SLEEPING PILL OR BEDTIME SNACK?
An all-carbohydrate snack, especially one high in added sugar is less likely to help you sleep. You’ll miss out on the positive effects of tryptophan and you may set your body off on the roller-coaster ride effect of plummeting blood sugar followed by the release of stress hormones that will keep you awake. The best bedtime snack is one that has both low GI (slowly released) carbohydrates, protein and some calcium.

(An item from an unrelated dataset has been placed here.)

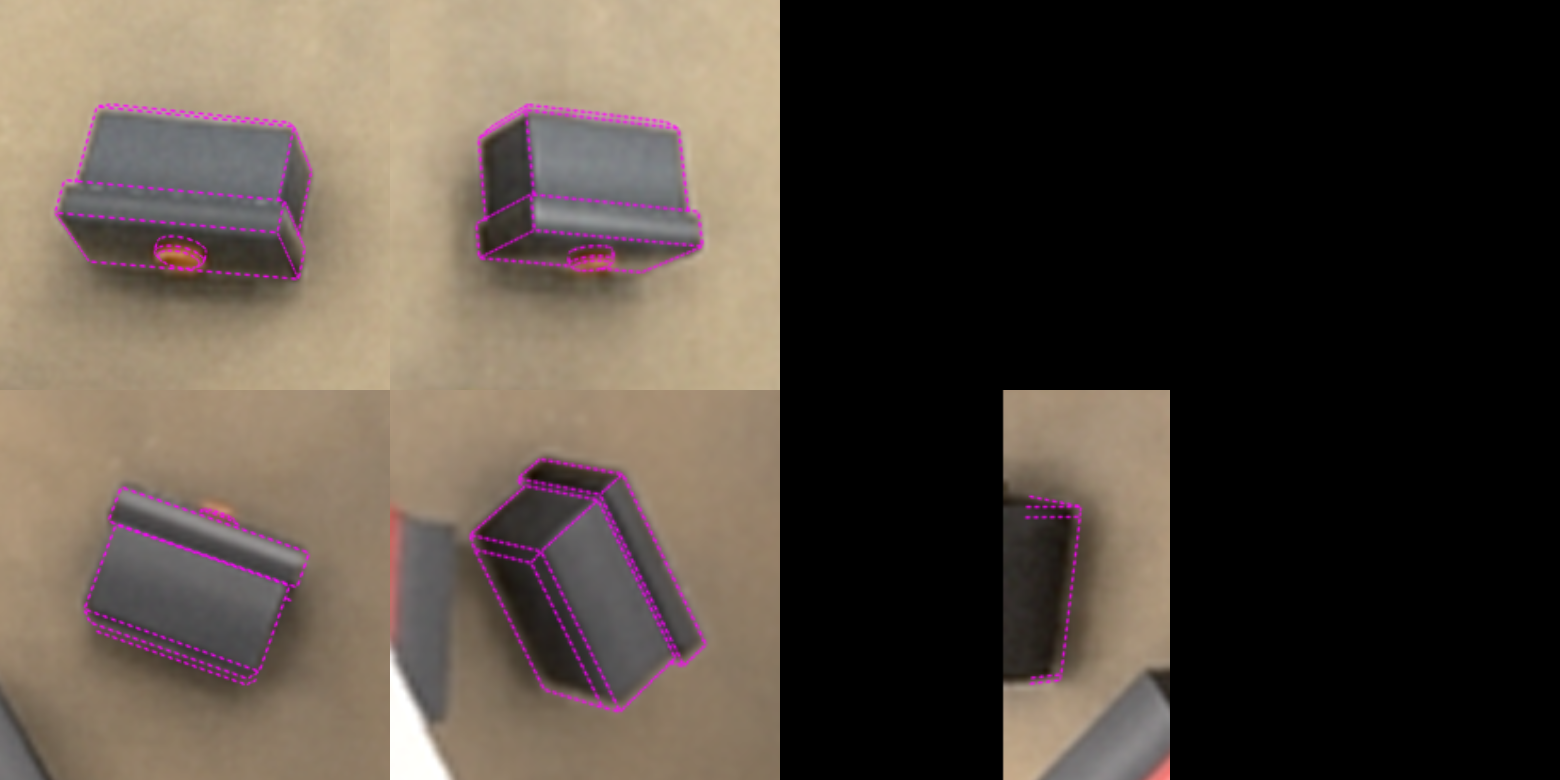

For a good night’s sleep try:
- a glass of warm milk
- small bowl of traditional oats made on milk
- almond butter on a slice of grainy toast
- grainy cracker (like Ryvita) topped with a small slice of low-fat cheese
- low-fat natural yoghurt with fresh or frozen cherries
- banana smoothie made on low-fat milk
But keep in mind that it takes about one hour for the tryptophan in the foods to reach the brain, so don’t wait until right before bedtime to have your snack.
OTHER THINGS TO SNOOZE ABOUT…
- Exercise – While exercise is good for you in many ways and can assist with relaxation if it is done to close to bedtime, it can actually stimulate your body too much to allow rest. This happens as a result of the endorphin/adrenaline rush of high-intensity exercise and also because of higher body temperature (a cooler body temperature promotes sleep). The best advice is to try to schedule your exercise in the morning or at least five hours before your scheduled bedtime (takes about that long for your body to cool down properly).
- Stress – If you have a lot on your mind, consider keeping a journal next to your bed so you can scribble down any thoughts that won’t let your mind settle.
- Tiredness – It might seem obvious but go to bed when you are tired. Don’t wait until Desperate Housewives is finished because there is a good chance that you will start to feel more awake again which will make it more difficult to get to sleep.